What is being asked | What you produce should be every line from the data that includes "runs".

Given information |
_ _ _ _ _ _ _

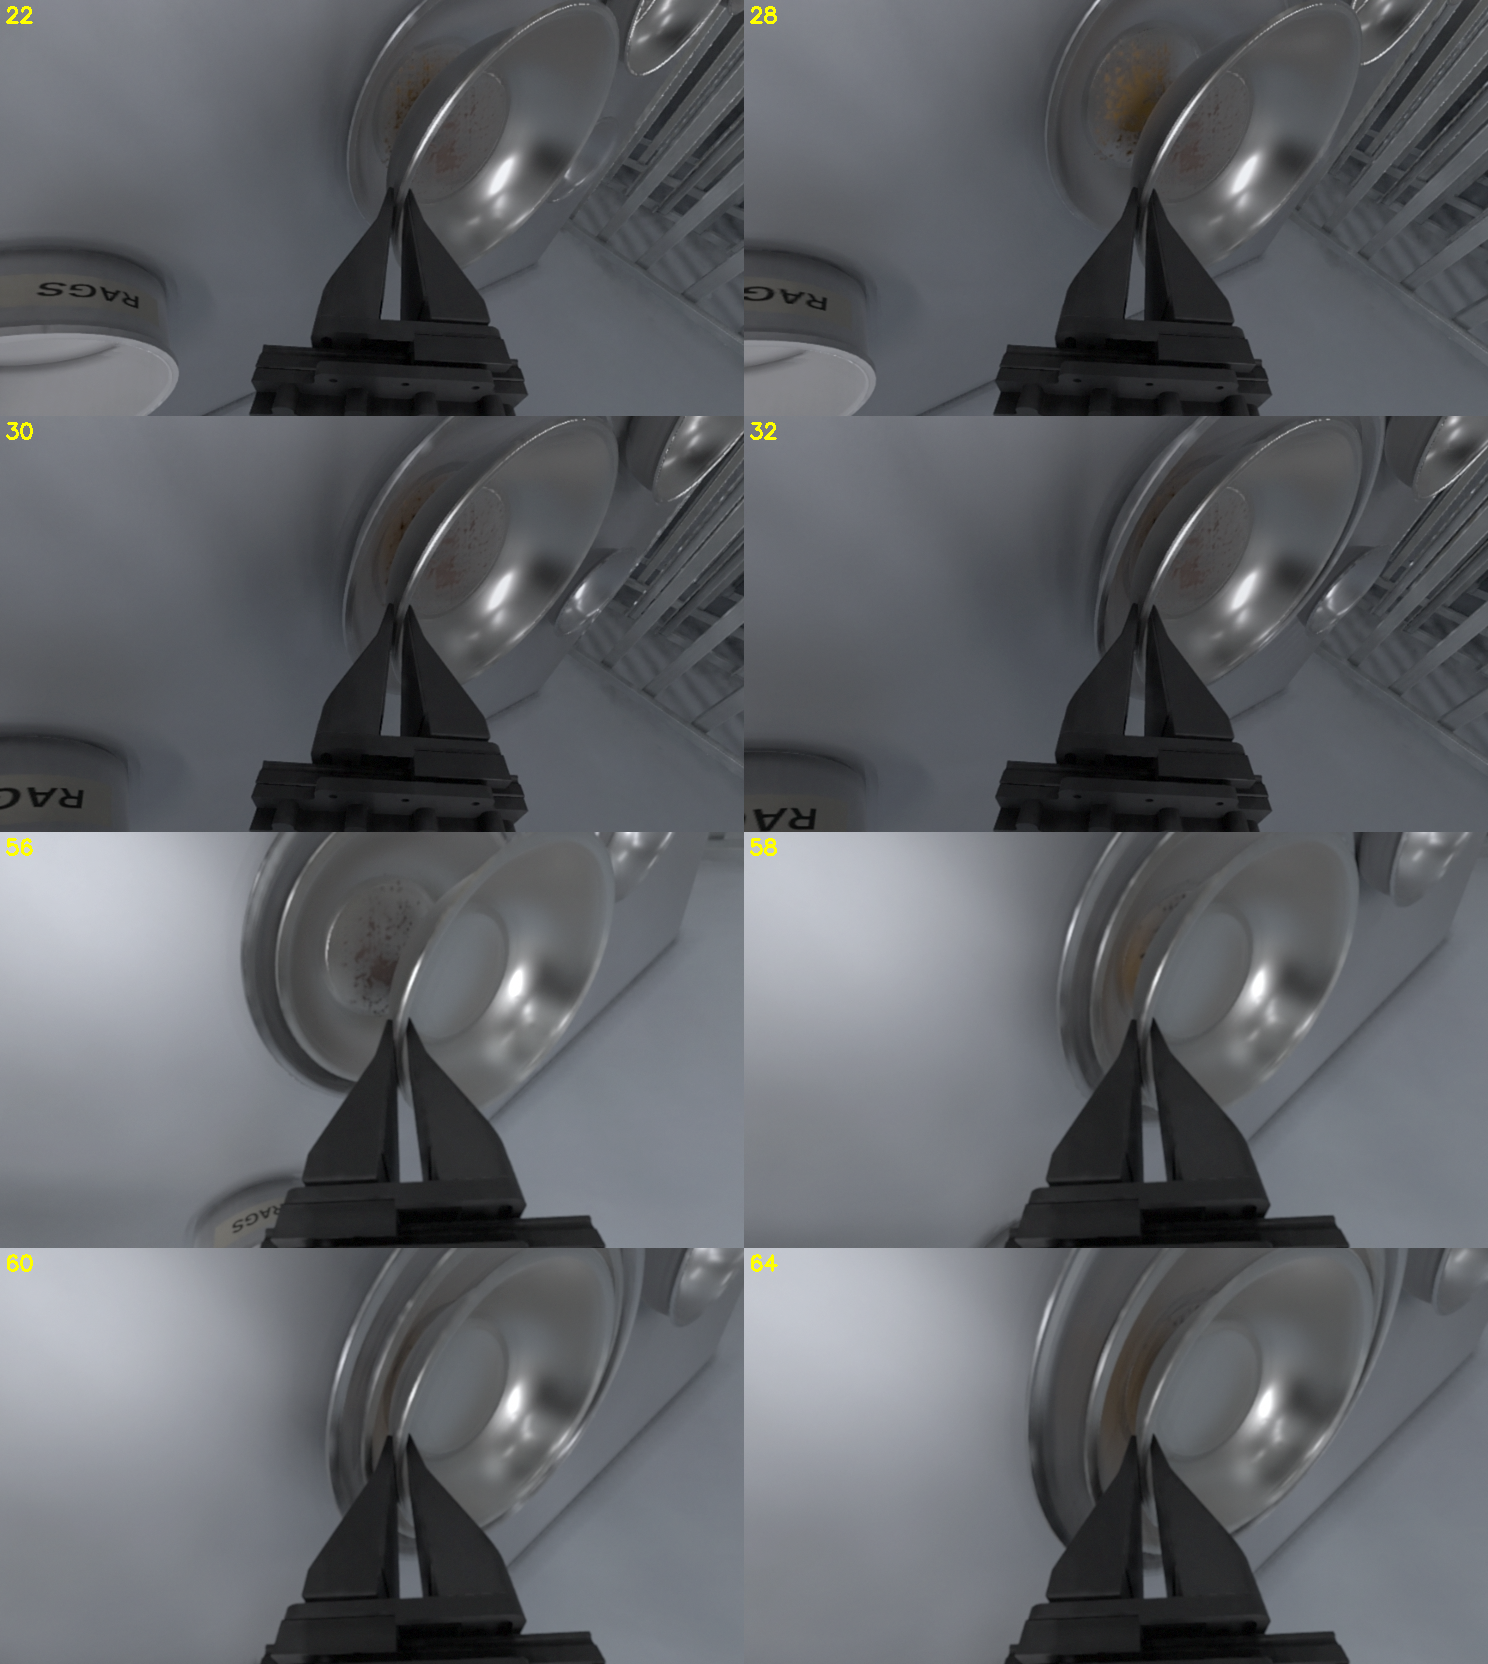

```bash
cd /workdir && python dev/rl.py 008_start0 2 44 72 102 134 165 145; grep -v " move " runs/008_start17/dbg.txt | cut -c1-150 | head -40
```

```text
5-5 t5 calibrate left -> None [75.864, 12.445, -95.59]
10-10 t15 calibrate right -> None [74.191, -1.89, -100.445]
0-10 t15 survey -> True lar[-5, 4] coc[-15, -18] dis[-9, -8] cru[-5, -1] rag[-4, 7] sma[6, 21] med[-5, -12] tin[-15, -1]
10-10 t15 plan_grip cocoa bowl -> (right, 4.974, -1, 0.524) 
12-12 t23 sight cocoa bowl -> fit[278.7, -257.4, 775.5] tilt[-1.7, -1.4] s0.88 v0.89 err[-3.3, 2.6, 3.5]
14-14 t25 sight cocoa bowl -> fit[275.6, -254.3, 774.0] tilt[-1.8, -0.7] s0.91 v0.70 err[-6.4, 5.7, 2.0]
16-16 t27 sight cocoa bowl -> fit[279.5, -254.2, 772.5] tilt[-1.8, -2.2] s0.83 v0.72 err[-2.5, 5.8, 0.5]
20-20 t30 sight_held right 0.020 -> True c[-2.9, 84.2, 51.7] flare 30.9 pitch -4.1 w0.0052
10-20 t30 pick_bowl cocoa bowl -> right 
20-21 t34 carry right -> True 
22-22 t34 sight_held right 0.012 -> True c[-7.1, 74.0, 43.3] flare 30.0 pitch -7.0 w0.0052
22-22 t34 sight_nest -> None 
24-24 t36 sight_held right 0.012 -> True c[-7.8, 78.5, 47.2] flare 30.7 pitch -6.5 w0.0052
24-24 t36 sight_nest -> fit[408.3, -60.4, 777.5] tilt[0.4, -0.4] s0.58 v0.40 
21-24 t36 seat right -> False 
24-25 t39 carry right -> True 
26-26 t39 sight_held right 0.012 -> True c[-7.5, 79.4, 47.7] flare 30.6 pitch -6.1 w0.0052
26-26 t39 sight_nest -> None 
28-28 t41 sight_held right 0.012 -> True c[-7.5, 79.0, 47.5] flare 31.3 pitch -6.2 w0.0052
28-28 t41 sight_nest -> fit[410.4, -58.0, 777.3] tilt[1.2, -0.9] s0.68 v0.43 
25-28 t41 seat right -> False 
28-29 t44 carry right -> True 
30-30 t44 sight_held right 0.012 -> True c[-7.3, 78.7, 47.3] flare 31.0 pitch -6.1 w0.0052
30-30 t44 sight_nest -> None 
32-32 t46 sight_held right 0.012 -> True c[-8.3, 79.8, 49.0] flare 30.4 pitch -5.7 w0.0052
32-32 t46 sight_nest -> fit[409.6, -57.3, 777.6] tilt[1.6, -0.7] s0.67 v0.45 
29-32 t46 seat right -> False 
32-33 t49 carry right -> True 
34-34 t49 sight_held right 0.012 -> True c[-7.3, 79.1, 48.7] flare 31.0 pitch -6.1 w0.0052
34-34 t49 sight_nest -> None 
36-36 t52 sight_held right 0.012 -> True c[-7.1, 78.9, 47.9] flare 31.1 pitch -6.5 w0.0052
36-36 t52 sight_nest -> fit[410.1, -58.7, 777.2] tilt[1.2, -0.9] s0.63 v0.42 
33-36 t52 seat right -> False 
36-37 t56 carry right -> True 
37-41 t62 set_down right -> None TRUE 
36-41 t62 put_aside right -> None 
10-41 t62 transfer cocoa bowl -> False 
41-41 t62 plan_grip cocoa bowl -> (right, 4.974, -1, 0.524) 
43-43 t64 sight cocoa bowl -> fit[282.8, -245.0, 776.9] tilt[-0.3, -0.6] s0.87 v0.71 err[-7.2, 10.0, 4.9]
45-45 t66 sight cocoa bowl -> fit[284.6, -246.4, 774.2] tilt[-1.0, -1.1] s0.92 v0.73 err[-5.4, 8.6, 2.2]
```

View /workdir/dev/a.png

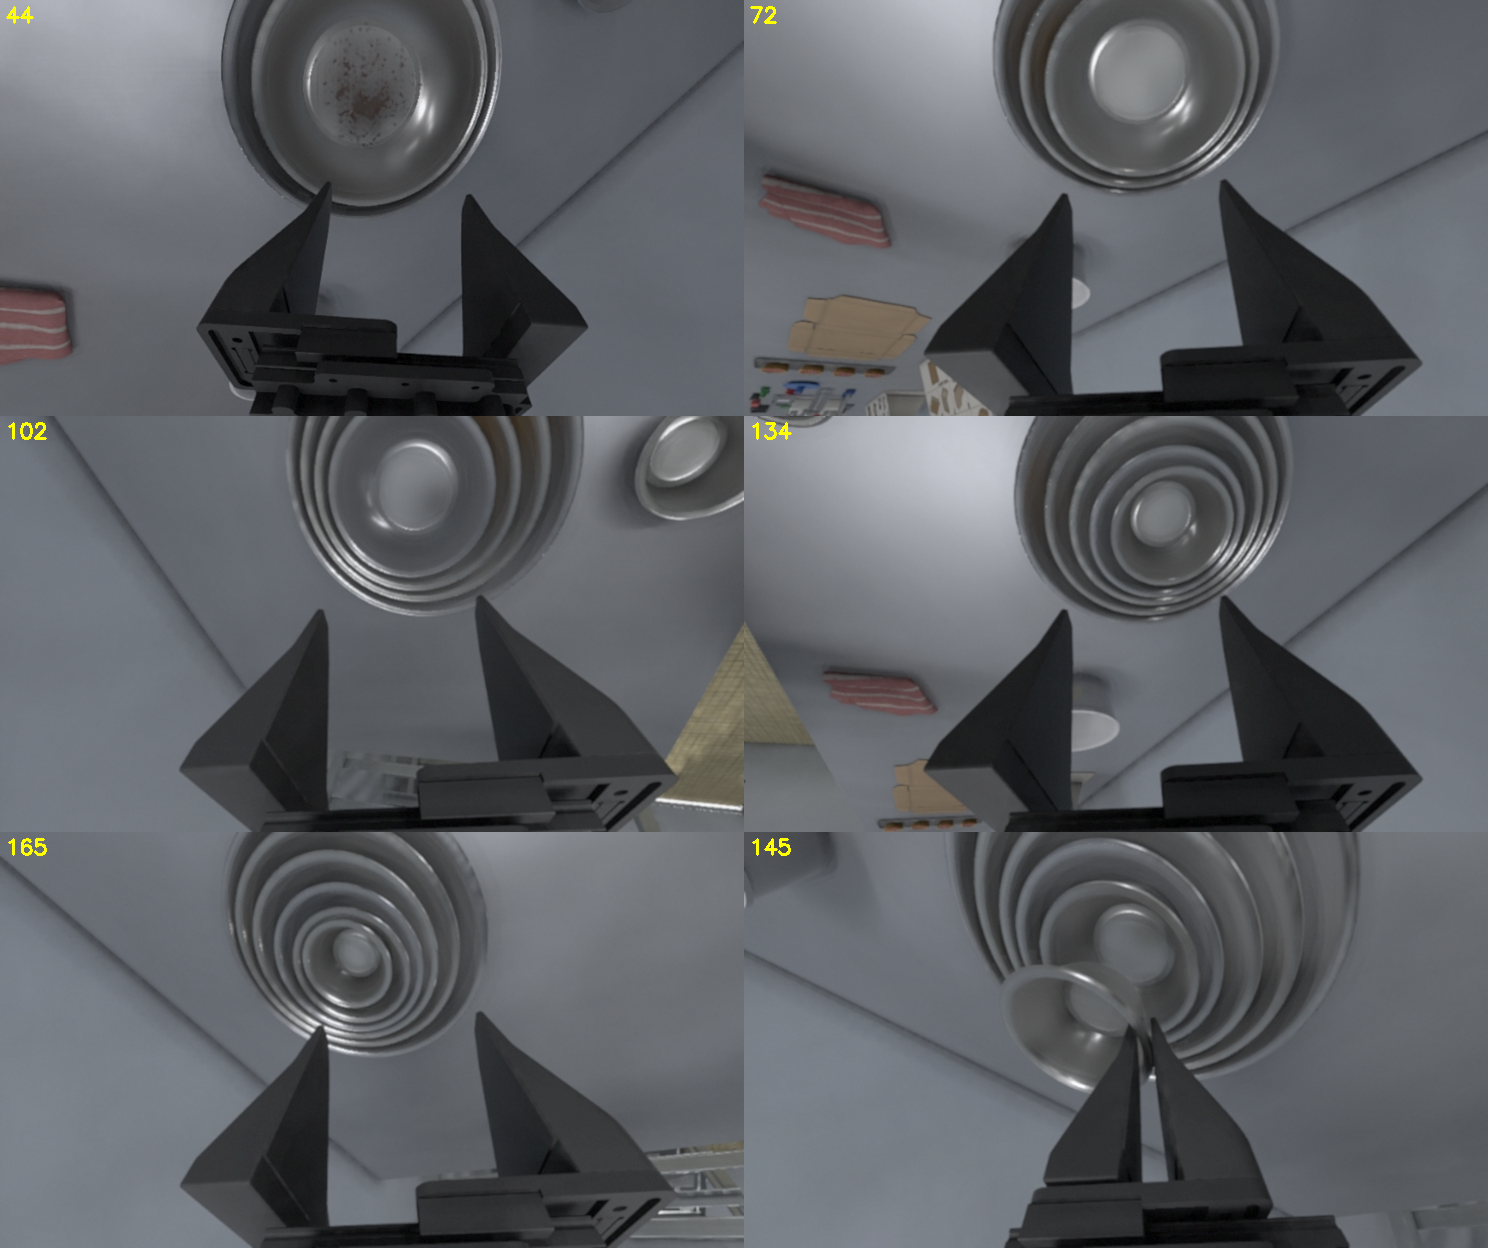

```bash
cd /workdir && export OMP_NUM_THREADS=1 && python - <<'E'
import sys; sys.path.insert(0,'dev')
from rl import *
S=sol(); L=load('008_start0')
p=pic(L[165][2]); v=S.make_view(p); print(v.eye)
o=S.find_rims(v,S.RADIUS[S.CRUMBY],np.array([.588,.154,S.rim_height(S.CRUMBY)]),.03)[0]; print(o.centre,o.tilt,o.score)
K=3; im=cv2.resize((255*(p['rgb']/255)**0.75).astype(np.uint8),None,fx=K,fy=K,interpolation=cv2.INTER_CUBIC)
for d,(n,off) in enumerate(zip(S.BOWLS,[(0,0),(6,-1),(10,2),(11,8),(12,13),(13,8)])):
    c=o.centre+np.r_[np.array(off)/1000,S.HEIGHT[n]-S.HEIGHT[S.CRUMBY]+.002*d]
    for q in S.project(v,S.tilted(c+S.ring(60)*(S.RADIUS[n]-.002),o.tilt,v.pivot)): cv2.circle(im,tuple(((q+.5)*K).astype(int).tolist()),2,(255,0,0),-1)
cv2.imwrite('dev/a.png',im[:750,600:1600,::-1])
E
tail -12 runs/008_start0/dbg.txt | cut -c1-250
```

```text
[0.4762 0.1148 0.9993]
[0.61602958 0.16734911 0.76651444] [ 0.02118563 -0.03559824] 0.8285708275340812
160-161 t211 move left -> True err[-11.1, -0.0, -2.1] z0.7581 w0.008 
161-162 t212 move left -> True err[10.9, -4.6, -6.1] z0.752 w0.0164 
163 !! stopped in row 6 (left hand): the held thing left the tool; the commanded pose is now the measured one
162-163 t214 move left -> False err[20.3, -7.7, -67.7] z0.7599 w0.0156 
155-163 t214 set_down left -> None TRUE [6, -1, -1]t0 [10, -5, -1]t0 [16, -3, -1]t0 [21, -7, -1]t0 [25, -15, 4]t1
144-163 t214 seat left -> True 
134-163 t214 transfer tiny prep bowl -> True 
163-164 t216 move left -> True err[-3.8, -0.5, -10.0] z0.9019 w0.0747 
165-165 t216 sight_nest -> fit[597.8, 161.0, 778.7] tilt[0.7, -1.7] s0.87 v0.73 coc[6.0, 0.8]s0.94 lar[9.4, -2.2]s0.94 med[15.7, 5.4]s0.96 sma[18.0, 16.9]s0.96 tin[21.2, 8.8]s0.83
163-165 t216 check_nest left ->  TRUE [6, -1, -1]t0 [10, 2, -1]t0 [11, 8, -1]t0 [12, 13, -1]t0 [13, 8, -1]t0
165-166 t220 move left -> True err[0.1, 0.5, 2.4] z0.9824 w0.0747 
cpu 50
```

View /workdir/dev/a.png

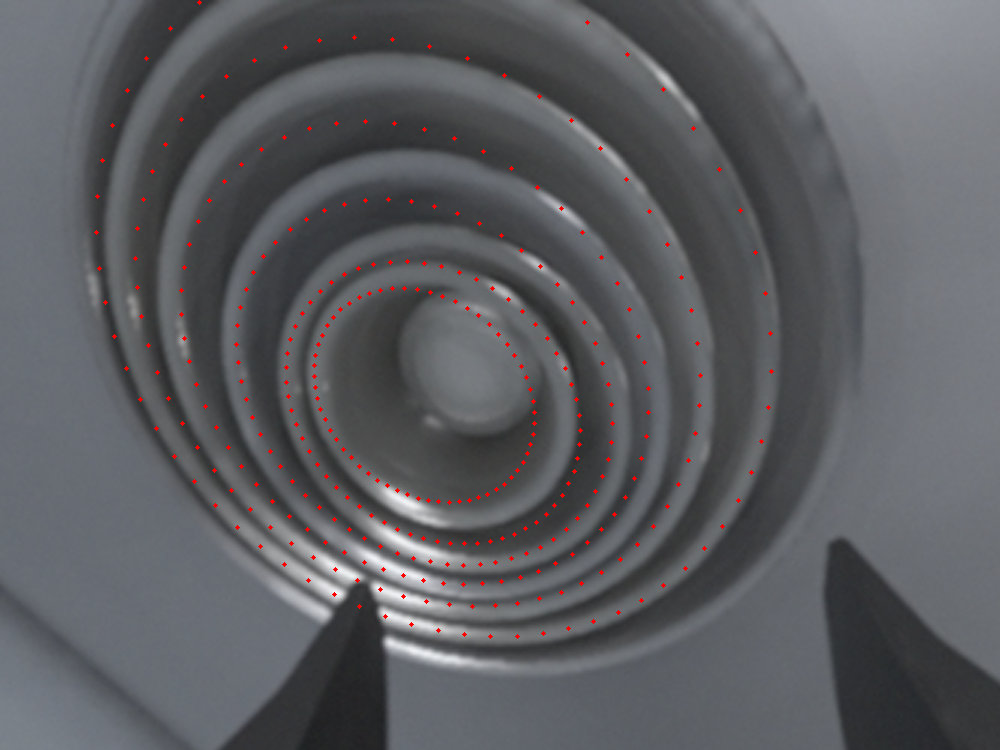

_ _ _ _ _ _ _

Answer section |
cd /workdir && python dev/rl.py 008_start0 2 44 72 102 134 165 145; grep -v " move " runs/008_start17/dbg.txt | cut -c1-150 | head -40
tail -12 runs/008_start0/dbg.txt | cut -c1-250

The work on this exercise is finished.